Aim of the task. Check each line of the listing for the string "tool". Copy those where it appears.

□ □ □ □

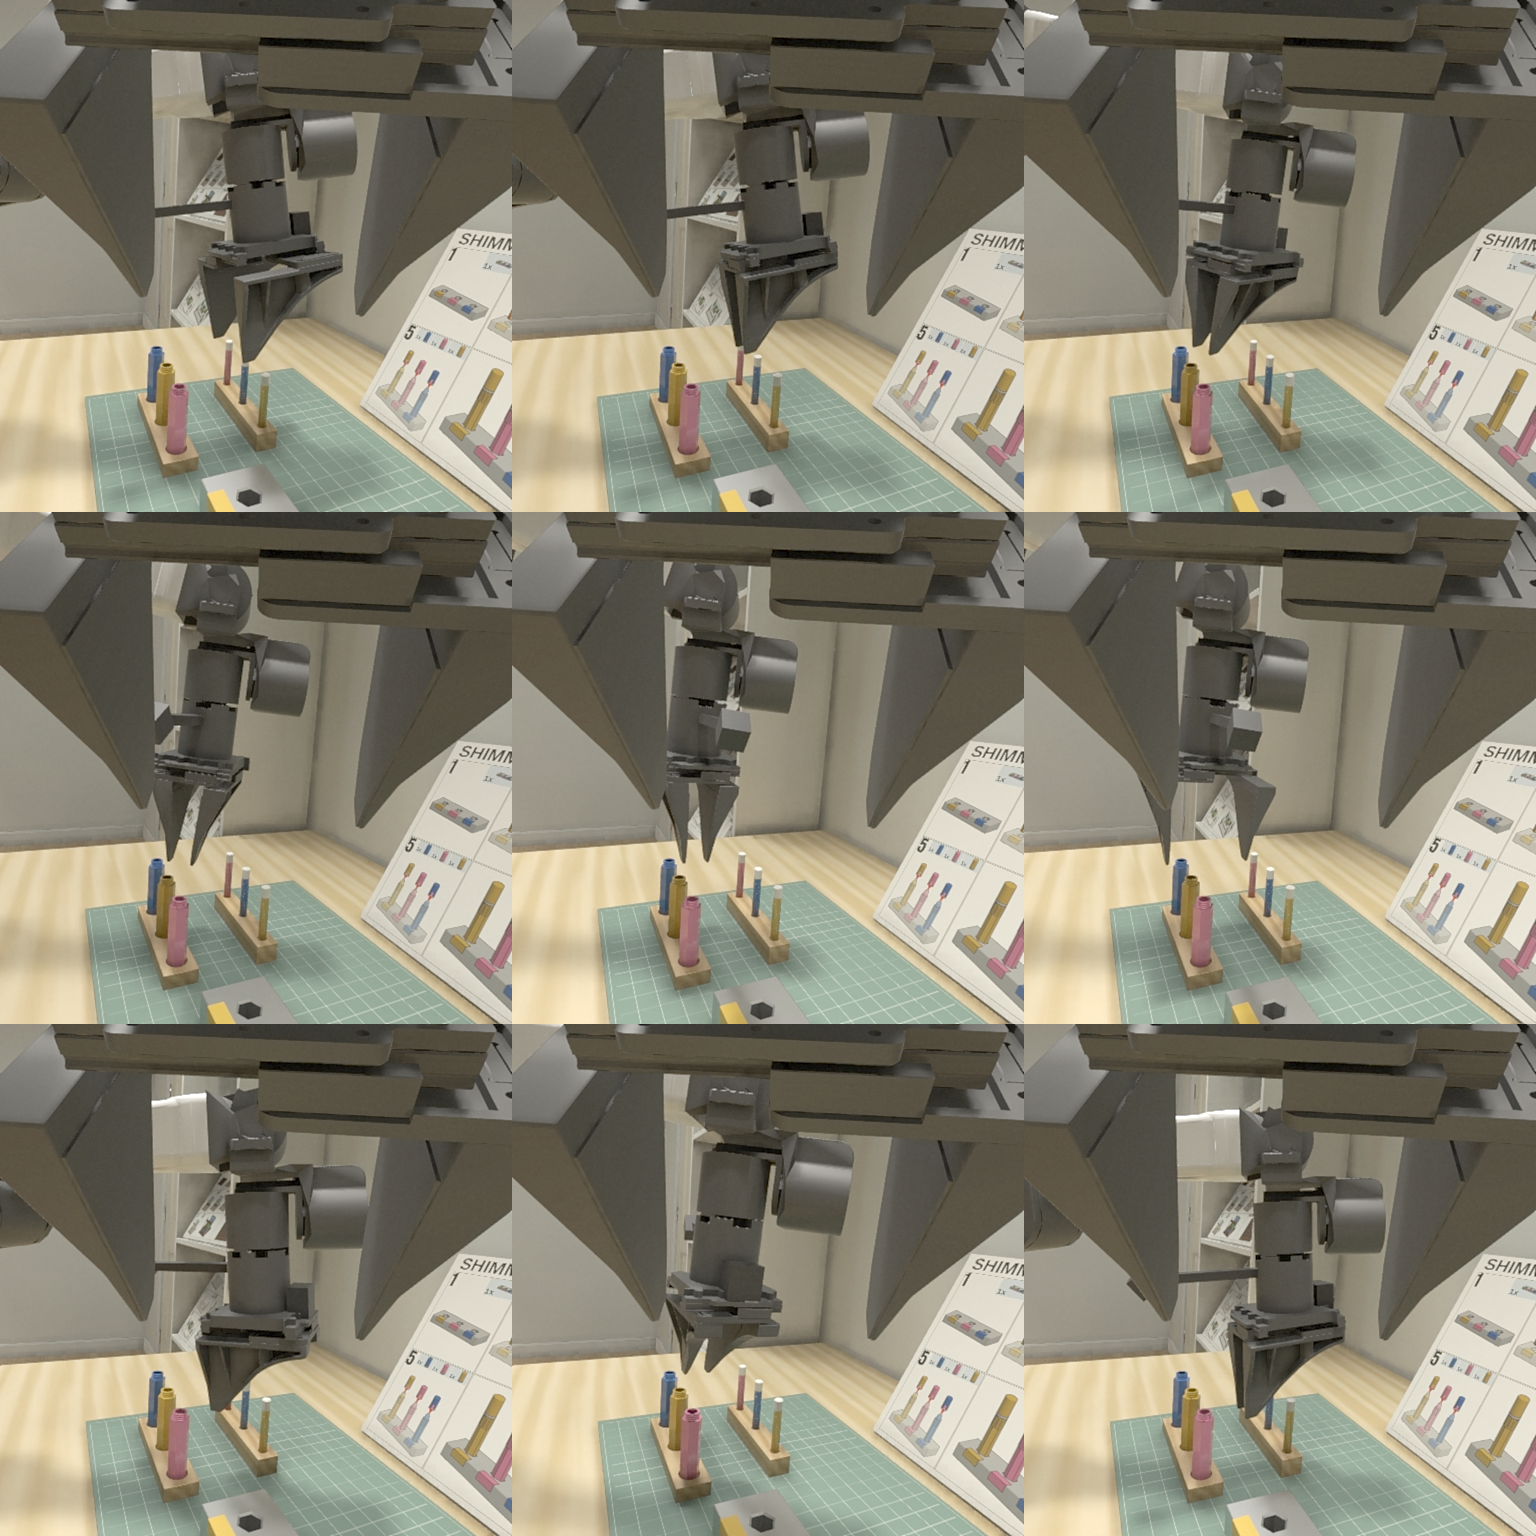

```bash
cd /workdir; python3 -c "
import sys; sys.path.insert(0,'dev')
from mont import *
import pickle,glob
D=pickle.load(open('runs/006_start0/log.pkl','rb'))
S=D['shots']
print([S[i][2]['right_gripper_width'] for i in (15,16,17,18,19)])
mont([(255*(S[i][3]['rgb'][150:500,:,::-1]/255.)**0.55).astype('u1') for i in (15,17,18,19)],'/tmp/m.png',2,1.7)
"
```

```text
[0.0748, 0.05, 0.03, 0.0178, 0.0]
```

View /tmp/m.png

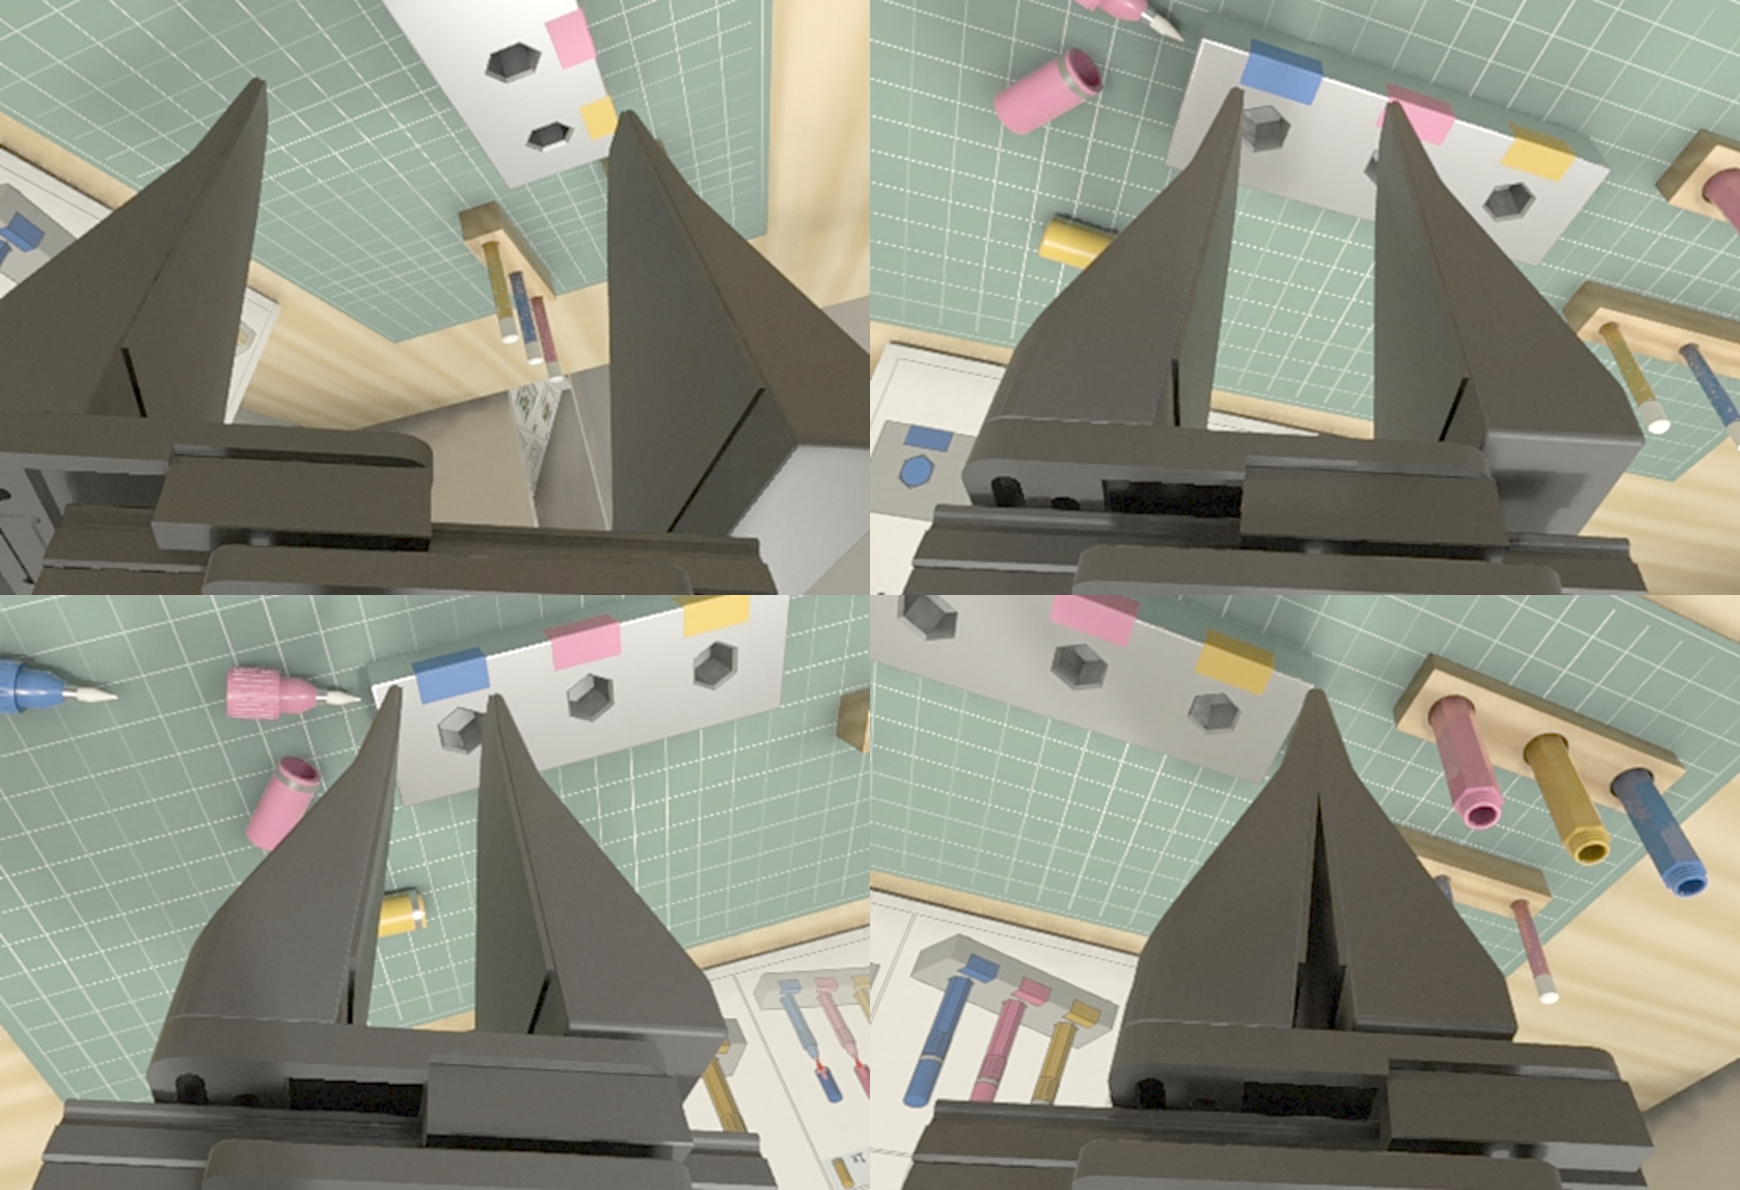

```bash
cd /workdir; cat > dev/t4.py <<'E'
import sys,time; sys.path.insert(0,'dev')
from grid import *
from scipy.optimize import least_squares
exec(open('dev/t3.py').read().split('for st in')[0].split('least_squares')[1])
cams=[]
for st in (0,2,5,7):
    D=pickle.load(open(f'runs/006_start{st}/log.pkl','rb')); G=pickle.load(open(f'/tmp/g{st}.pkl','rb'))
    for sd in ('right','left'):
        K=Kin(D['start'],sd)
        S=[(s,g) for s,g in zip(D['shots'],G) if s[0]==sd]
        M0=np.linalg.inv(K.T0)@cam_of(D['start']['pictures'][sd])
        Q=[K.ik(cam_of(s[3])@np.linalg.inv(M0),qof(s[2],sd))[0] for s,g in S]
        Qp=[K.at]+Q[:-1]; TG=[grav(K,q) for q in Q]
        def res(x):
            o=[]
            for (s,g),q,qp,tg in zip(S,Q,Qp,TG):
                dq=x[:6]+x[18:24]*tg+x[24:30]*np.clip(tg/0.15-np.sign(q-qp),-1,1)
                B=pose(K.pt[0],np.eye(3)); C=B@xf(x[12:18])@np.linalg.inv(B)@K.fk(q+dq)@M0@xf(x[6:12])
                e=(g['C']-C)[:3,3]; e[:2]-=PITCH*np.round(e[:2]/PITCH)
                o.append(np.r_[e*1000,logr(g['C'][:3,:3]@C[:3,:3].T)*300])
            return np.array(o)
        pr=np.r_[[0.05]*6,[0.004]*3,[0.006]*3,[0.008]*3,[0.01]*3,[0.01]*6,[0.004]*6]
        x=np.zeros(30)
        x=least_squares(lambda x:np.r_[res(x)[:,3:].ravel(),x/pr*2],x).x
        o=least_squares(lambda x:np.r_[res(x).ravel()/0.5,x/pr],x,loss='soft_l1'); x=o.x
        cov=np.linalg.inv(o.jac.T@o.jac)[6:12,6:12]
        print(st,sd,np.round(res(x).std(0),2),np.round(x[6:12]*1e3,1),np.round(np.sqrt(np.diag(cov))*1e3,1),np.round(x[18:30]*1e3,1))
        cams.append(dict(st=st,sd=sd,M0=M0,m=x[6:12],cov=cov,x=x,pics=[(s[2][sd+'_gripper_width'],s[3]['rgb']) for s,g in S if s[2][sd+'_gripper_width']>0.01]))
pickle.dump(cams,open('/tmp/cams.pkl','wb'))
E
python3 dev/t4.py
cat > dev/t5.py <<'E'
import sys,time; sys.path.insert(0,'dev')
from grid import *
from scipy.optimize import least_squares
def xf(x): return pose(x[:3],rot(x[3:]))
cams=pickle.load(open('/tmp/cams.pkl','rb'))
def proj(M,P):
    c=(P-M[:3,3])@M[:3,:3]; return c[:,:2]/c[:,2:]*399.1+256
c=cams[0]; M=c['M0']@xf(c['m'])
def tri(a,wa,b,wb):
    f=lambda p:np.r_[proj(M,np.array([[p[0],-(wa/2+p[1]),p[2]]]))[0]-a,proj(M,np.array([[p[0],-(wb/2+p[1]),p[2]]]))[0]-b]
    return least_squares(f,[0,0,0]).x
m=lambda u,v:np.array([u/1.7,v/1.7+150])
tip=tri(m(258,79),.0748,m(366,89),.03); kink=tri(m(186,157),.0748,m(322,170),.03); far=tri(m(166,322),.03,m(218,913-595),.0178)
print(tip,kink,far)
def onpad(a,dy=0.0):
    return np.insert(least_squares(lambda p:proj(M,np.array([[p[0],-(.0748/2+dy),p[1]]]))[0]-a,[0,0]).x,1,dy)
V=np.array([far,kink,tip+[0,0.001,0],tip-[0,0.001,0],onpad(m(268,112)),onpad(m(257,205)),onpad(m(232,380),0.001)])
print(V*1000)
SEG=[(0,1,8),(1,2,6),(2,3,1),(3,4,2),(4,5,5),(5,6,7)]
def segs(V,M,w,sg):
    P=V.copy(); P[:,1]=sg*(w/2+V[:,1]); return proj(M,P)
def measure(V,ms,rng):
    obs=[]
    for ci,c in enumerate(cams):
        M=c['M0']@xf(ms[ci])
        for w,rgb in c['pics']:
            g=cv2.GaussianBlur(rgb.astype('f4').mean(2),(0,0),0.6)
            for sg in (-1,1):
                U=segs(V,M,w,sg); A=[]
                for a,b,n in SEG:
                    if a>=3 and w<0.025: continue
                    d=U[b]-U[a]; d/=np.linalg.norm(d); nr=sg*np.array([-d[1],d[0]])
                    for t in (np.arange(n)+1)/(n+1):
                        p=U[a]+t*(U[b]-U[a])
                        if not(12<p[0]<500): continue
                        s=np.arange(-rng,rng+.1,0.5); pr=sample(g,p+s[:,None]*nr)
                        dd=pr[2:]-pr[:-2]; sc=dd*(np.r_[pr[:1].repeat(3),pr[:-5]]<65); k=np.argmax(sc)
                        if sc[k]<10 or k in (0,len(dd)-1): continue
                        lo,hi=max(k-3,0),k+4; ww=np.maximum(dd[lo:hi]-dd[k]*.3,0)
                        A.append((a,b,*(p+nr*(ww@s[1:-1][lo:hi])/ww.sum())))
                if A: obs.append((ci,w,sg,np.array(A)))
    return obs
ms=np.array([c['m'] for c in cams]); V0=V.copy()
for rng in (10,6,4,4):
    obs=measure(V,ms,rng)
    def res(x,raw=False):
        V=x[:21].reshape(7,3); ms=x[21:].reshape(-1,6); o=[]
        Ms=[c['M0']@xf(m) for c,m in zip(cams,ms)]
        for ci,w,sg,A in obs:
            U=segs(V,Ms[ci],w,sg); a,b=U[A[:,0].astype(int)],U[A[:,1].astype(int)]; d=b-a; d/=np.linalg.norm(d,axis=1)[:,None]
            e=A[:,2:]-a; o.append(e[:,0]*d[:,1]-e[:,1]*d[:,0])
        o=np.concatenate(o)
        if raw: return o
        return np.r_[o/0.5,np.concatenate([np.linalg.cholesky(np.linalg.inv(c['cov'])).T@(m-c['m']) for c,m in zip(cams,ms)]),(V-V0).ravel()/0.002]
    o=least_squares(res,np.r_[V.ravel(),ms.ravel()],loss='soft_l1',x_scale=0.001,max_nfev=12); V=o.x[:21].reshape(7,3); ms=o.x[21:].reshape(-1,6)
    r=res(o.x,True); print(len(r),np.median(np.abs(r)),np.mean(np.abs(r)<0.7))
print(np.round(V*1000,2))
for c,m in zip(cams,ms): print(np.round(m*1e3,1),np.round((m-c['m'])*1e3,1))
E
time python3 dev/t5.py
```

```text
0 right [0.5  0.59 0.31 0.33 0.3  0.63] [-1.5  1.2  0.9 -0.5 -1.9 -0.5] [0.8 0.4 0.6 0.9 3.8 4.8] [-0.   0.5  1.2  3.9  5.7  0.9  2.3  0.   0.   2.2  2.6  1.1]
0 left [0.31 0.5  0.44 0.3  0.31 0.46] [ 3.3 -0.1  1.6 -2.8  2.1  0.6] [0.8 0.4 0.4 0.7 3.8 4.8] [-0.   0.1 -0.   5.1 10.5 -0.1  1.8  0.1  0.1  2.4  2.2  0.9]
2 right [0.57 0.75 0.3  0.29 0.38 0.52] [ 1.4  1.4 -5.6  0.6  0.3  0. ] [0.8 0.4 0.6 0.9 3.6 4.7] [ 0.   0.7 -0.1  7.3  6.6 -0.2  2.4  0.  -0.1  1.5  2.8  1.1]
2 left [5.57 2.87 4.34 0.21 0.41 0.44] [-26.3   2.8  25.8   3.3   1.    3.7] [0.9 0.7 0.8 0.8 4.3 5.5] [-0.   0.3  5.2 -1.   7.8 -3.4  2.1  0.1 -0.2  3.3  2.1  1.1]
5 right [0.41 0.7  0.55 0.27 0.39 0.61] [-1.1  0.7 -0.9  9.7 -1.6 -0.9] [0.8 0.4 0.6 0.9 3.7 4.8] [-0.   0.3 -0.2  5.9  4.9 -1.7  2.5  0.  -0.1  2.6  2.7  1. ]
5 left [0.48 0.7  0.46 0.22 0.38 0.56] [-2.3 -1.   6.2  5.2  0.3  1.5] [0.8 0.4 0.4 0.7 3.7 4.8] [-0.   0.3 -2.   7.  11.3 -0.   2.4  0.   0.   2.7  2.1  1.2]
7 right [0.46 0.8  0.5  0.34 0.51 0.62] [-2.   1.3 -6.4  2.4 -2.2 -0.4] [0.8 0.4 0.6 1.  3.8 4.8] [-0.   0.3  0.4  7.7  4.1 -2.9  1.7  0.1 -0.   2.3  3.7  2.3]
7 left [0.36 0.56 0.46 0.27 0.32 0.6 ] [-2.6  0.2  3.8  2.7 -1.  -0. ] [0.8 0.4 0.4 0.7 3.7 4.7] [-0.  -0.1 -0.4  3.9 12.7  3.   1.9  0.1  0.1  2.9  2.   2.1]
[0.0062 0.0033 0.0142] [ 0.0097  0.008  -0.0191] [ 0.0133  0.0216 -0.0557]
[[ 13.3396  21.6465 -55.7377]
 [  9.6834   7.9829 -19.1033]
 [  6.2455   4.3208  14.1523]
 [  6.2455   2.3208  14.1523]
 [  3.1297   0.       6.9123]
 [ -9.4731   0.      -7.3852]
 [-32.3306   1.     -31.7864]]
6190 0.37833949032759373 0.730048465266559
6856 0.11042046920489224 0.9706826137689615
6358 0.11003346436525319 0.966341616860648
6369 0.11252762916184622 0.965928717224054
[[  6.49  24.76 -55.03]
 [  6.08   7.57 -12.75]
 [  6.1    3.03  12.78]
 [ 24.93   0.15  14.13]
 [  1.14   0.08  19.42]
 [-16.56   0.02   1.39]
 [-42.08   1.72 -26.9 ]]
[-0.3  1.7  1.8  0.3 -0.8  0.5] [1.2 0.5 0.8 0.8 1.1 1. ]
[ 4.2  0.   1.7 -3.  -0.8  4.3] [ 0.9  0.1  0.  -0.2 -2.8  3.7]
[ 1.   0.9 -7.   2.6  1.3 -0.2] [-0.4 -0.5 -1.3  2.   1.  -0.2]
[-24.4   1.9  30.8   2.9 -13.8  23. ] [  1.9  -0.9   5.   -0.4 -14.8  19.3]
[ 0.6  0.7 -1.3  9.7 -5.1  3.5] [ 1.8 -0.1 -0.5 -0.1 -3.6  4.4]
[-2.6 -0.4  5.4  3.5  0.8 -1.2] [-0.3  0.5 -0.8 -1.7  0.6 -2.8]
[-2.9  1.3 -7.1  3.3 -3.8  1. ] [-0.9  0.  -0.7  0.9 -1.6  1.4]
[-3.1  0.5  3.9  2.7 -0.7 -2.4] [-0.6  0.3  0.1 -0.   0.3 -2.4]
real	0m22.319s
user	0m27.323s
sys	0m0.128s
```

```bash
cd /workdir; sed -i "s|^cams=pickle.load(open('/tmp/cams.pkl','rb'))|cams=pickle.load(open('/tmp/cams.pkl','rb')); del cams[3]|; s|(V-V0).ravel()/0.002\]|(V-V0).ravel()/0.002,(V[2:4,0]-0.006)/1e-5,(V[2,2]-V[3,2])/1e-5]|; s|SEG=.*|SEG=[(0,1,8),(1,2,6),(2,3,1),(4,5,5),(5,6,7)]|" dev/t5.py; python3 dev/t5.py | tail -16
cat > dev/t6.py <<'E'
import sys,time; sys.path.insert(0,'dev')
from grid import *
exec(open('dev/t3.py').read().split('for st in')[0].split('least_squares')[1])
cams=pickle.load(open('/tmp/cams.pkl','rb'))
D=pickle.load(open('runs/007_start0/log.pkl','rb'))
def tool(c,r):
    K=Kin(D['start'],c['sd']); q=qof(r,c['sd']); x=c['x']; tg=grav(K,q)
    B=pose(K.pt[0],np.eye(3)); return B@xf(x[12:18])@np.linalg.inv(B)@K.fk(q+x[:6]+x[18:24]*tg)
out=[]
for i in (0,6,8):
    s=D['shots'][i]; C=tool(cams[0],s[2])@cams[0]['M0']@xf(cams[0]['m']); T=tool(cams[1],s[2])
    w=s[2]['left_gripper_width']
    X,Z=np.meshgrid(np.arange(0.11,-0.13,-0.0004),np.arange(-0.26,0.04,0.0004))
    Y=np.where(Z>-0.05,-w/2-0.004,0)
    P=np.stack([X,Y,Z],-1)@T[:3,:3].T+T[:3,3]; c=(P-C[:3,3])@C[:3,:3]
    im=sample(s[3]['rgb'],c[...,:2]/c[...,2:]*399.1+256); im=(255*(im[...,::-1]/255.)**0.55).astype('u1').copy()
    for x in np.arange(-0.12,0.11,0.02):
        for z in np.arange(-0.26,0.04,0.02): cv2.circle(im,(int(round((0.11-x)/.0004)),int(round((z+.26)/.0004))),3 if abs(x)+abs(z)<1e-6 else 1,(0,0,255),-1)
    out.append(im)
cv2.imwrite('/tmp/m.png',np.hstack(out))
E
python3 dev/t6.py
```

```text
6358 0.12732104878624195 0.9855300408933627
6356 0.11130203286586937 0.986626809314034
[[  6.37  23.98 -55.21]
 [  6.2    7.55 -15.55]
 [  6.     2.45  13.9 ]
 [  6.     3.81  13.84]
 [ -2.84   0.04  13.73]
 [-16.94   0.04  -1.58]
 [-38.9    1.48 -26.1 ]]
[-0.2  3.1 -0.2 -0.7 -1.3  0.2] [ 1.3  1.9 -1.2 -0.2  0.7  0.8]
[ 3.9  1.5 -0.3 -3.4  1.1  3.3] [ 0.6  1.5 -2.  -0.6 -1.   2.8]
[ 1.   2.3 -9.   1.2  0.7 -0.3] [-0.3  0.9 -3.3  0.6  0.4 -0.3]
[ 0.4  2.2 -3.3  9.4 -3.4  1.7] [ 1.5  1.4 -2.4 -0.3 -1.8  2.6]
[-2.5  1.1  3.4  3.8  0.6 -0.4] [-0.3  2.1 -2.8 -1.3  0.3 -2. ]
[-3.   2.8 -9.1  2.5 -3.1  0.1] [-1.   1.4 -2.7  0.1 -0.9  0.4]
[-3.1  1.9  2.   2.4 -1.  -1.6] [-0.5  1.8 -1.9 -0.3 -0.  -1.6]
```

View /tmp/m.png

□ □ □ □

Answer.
def tool(c,r):
    s=D['shots'][i]; C=tool(cams[0],s[2])@cams[0]['M0']@xf(cams[0]['m']); T=tool(cams[1],s[2])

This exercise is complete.